И на что я надеялась, в самом деле. Поблагодарив сердечно Карамзина за чай и гостеприимство вообще, отправилась обратно в город.
Последующие дни прошли под знаком сборов и посещения будущих соратников по экспедиции. В поход выступал не какой-то определенный полк, а разрозненные части, сведенные в небольшую армию. Из императорской канцелярии мне нашептывали, что будущий Государь не реже раза в пару дней получает истеричное письмо от причастных офицеров с требованием убрать из командования кампанией некую светловолосую особу как персону, в военном деле ничего не смыслящую. Мне оставалось лишь вздыхать, что и сама бы с радостью отказалась от сомнительной чести, но вот никак невозможно это! Поэтому первая встреча с оберами, назначенными в авантюру, ожидалась скандальная. Поэтому прием, который мне организовали господа военные в назначенный час, нисколько не удивил.
Я вошла в залу последней, и при моем появлении никто даже не встал, что было совсем моветон, но ярко показывало отношение ко мне присутствующих. Некий полковник даже не удосужился снять ноги в начищенных до блеска сапогах со стола.
– А вот и командир наш явился, – с сарказмом доложил кто-то.
– С таким мы Индию одним махом завоюем!
– Нет, господа офицеры, тут что-то не так! Возможно, графиня Болкошина своими манихейскими чарами так приголубит туземных царьков, что они падут к ее ногам!
– Но позвольте, майор! А как же англичане?!
– А те от ужаса спрыгнут в море сами! Или графиня расплатится за ярчайший алмаз британской короны каким-либо другим способом?
Пара человек засмеялись, но большинство вдруг замолчали.

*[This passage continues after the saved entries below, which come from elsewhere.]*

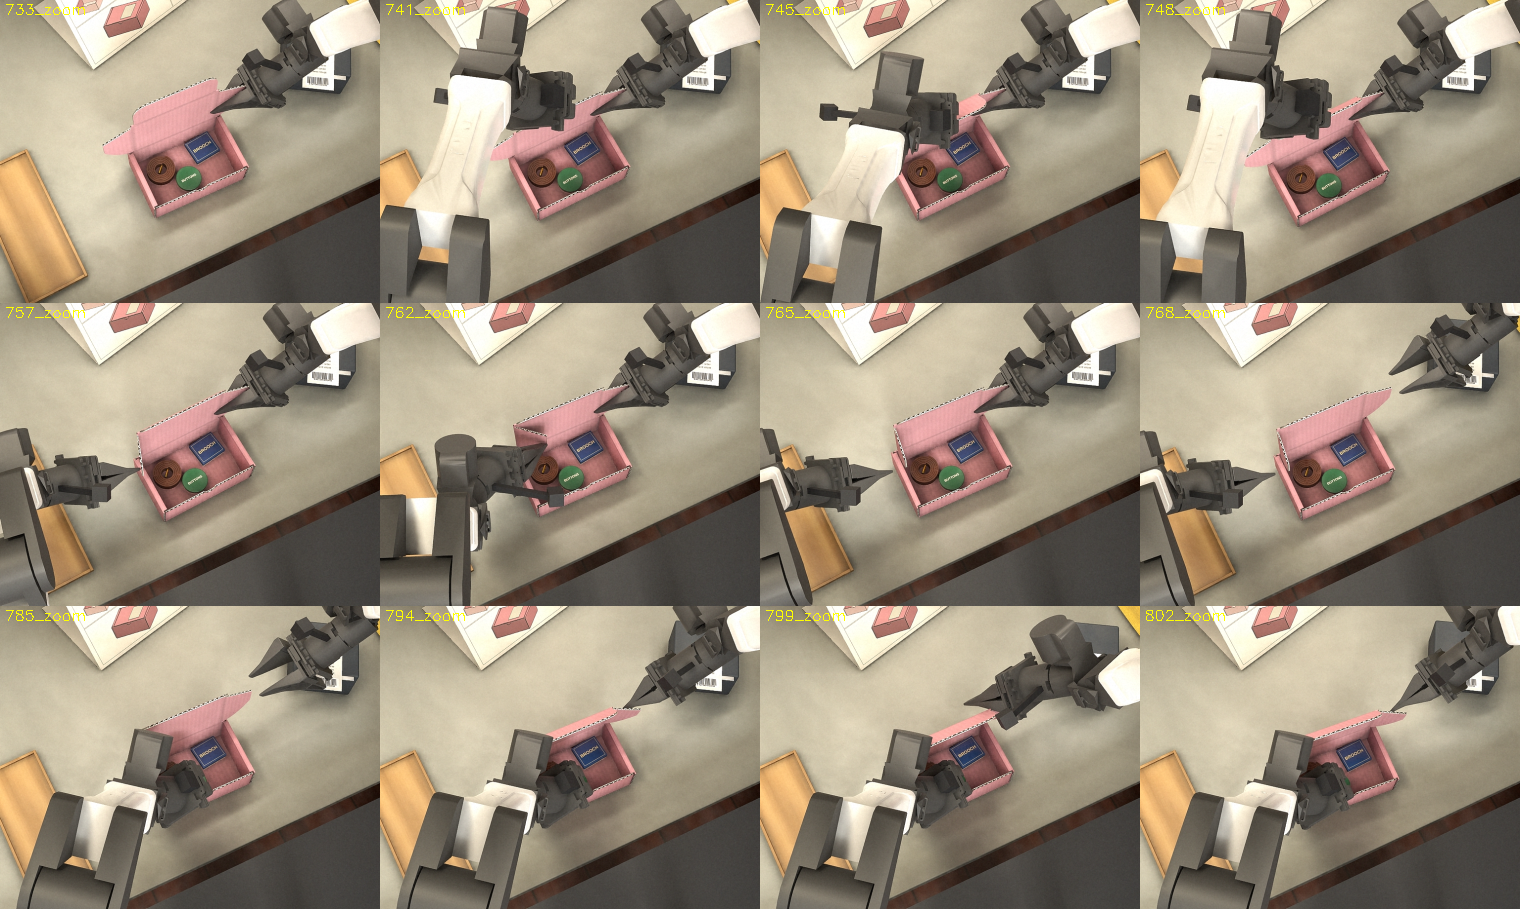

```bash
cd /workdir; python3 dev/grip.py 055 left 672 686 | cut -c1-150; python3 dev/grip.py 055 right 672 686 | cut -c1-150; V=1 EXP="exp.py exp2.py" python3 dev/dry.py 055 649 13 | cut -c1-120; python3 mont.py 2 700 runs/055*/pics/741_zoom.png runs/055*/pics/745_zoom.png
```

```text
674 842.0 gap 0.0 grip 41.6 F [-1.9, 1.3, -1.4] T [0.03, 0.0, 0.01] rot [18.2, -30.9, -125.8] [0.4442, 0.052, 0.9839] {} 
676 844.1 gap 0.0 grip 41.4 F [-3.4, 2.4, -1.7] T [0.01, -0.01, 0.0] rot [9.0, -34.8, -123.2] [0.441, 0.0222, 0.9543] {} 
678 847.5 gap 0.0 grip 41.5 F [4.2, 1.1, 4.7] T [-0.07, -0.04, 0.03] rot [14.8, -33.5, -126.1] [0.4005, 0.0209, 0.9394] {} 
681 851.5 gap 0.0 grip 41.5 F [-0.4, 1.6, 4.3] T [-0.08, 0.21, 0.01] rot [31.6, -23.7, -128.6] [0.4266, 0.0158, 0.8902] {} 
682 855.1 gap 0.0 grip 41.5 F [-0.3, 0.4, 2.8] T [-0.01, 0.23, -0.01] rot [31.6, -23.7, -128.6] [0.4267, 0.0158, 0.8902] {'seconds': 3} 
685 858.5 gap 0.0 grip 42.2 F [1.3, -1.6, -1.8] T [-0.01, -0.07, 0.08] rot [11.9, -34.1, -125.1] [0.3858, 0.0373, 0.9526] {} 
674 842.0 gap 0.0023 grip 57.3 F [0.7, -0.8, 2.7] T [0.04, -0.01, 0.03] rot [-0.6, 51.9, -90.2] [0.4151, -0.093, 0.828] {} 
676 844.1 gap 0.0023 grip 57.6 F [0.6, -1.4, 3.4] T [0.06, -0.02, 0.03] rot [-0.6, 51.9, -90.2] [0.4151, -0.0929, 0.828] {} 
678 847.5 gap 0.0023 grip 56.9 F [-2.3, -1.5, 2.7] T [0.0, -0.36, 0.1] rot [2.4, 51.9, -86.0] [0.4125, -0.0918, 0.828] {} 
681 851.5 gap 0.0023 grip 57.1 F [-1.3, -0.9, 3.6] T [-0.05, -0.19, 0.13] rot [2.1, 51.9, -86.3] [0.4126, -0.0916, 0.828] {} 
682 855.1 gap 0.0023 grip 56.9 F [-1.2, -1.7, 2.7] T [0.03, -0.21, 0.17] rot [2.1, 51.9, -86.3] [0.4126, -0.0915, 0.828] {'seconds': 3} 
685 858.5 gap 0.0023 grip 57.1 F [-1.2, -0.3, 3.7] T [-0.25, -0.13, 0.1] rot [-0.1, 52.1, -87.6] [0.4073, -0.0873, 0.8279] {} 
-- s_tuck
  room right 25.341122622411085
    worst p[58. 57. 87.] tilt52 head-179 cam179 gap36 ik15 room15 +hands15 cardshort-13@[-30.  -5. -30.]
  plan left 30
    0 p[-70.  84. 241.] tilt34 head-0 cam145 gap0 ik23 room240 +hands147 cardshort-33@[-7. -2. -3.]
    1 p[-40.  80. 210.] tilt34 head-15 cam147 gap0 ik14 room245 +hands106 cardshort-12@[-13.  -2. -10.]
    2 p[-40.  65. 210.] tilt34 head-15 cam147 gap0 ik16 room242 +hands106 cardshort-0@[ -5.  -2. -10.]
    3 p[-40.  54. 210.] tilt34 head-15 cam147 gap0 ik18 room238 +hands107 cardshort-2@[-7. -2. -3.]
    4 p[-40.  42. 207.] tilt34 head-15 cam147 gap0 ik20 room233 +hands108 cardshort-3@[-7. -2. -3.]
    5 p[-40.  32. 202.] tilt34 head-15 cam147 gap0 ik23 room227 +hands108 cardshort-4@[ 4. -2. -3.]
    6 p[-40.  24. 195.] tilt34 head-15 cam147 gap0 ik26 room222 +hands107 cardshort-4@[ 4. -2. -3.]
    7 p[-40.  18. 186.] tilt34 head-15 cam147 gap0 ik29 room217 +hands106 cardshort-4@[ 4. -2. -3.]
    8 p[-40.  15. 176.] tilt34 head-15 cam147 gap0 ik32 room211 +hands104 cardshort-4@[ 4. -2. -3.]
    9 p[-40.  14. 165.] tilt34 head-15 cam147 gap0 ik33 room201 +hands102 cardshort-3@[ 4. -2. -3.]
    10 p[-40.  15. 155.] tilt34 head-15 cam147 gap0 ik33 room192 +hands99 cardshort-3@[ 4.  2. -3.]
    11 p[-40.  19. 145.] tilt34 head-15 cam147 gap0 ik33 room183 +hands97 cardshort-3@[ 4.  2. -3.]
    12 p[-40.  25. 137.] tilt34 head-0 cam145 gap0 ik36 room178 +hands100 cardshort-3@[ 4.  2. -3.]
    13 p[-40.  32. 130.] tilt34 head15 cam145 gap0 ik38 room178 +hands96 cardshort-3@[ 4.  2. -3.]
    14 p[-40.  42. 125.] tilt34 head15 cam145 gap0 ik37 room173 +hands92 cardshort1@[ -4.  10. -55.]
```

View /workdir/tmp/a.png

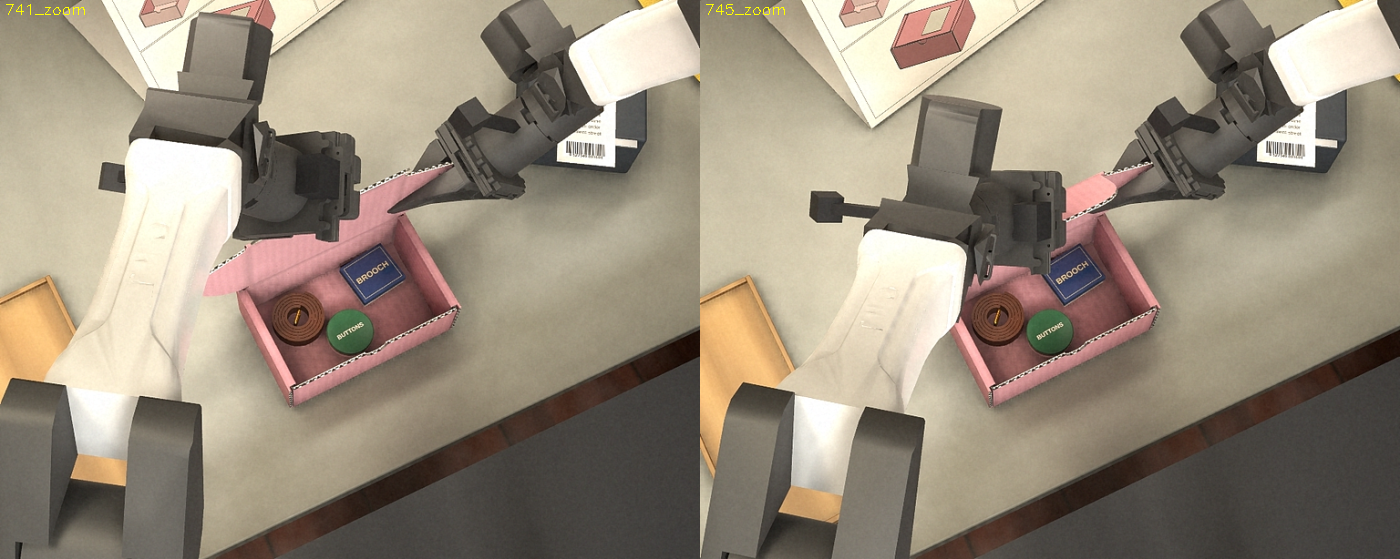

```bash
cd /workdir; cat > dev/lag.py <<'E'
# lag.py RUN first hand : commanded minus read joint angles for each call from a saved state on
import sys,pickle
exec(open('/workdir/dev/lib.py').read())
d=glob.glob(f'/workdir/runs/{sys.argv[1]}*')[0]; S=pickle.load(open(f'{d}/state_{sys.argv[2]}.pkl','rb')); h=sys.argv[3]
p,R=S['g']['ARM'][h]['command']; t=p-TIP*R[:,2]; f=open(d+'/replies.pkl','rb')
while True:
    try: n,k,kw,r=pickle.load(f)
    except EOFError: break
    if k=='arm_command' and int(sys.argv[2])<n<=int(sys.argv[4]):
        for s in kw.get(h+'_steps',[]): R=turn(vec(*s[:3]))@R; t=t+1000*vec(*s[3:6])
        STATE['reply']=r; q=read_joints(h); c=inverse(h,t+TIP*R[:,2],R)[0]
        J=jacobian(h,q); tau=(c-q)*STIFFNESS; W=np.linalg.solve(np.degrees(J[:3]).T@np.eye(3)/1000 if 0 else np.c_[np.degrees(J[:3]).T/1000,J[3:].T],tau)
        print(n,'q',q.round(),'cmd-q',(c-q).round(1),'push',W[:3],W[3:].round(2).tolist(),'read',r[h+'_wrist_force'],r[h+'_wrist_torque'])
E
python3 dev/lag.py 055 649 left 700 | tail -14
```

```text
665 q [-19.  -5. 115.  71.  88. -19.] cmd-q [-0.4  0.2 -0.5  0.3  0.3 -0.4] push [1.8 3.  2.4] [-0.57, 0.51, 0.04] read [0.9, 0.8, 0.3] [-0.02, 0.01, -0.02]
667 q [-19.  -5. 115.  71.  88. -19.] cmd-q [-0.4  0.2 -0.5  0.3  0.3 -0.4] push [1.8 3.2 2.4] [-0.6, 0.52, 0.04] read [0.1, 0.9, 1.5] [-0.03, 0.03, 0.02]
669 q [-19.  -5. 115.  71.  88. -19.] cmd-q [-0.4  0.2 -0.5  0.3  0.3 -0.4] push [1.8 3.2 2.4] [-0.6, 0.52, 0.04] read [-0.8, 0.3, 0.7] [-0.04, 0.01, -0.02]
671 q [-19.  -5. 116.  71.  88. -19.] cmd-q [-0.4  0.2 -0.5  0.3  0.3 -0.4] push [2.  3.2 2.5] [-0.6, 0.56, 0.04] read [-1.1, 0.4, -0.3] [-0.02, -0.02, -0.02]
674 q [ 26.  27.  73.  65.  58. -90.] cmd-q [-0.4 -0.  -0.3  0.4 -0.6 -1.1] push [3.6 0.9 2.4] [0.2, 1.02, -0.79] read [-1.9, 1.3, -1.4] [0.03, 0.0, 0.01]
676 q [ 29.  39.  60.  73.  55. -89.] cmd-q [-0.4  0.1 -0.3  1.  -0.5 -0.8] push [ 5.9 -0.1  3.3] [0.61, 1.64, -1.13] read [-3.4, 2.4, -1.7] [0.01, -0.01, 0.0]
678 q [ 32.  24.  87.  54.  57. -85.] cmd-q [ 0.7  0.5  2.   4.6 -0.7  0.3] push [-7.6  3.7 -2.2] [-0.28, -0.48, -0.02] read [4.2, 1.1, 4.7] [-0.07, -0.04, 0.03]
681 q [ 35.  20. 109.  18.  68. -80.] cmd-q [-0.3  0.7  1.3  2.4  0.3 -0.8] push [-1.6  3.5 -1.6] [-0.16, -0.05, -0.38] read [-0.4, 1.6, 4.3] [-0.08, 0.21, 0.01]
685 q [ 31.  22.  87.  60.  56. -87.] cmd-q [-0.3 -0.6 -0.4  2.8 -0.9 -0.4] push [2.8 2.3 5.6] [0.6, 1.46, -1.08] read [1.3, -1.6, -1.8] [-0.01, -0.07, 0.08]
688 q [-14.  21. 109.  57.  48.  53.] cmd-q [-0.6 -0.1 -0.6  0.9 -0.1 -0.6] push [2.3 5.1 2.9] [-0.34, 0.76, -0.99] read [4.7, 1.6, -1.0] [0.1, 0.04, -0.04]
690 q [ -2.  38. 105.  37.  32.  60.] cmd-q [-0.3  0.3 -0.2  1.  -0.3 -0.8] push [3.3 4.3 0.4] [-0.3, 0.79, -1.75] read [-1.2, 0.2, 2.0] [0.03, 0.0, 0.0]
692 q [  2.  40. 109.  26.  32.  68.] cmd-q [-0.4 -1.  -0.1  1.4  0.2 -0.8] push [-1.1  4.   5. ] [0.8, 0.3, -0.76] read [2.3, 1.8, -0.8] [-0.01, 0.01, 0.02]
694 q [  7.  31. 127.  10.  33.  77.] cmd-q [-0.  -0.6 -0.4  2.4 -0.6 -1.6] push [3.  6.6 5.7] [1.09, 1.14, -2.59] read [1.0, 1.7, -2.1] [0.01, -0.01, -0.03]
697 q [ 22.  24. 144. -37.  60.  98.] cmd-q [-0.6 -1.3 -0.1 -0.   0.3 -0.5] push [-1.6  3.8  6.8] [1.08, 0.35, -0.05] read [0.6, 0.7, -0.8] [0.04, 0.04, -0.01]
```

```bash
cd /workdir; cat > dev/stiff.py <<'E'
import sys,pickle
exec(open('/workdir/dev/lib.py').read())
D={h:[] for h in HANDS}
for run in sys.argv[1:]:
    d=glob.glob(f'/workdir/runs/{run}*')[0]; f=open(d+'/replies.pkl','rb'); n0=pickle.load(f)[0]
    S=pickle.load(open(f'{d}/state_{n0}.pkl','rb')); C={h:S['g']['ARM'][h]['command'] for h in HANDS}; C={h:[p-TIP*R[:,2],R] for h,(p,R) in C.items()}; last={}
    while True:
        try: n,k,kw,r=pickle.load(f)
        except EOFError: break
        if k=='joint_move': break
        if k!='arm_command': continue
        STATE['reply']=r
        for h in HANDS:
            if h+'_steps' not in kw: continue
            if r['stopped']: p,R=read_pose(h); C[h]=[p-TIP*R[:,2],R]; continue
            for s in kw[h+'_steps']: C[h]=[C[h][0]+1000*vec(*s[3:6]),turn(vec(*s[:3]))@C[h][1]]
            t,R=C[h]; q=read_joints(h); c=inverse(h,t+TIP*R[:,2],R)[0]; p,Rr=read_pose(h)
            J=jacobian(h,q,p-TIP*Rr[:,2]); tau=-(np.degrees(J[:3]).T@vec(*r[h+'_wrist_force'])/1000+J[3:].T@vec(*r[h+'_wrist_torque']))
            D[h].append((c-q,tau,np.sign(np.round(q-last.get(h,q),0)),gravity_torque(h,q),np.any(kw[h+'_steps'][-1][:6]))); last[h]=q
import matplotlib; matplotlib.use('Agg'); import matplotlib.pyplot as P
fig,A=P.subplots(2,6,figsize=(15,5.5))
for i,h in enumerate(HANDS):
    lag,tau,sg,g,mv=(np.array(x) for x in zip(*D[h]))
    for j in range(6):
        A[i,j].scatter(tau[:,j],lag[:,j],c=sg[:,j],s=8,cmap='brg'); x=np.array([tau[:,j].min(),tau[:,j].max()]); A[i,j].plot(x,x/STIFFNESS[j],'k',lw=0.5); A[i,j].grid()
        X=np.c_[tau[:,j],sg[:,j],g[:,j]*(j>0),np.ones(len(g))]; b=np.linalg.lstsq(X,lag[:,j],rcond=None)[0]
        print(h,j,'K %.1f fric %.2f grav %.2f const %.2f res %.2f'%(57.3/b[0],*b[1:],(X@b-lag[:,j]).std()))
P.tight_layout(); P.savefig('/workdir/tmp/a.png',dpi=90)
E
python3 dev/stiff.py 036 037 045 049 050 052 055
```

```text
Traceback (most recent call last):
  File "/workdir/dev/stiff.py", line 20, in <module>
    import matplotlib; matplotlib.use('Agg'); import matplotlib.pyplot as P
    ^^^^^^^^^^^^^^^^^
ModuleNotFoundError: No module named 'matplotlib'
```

Все же шутка оказалась за гранью приличия, но теперь офицеры смотрели на меня – как дама отреагирует на такую пошлость.
Я же беззвучно прошла к столу и уселась на свободный стул. Все так же молча обвела всех взглядом и…
Тимофей, положивший до этого руку на плечо гневно дышащему Аслану, зажмурился. Григорий, не раз испытывавший мое озарение на себе во время наших упражнений, глубоко вздохнул и выпускать воздух не спешил.
Что ж, охранники поняли все верно. Свет выплеснулся наружу, не видимый глазами, но ощущаемый ужасом в головах. Бравые военные в непонимании происходящего замерли, и тут-то всех и проняло. Я не била по конкретным страхам, выпустила волну – и не самую сильную, но на охальнике сосредоточилась отдельно. К чести этого гвардейского капитана, он не обмяк в обмороке, не принялся скулить, но сидел теперь бледный, как сама смерть.
В общем-то, я этих людей не винила ни в чем. Они с самого своего рождения были предназначены для дел воинских, а над ними в опасном предприятии вдруг ставят молодую девицу, о которой единственное что известно – вхожа в императорские покои. Здесь можно было бы напридумывать столько разных причин внезапного и нелогичного назначения, что каждая из них, высказанная вслух, может стать поводом для разбирательства с господами тайными полицейскими. О службе моей во дворце мало кто знает, о роли в предотвращении переворота два года назад тем более. Конечно, и семеновцы, и преображенцы многие видели Плачущую Деву, но всем было настоятельно рекомендовано языками о случившемся не трепать. Строго так рекомендовано.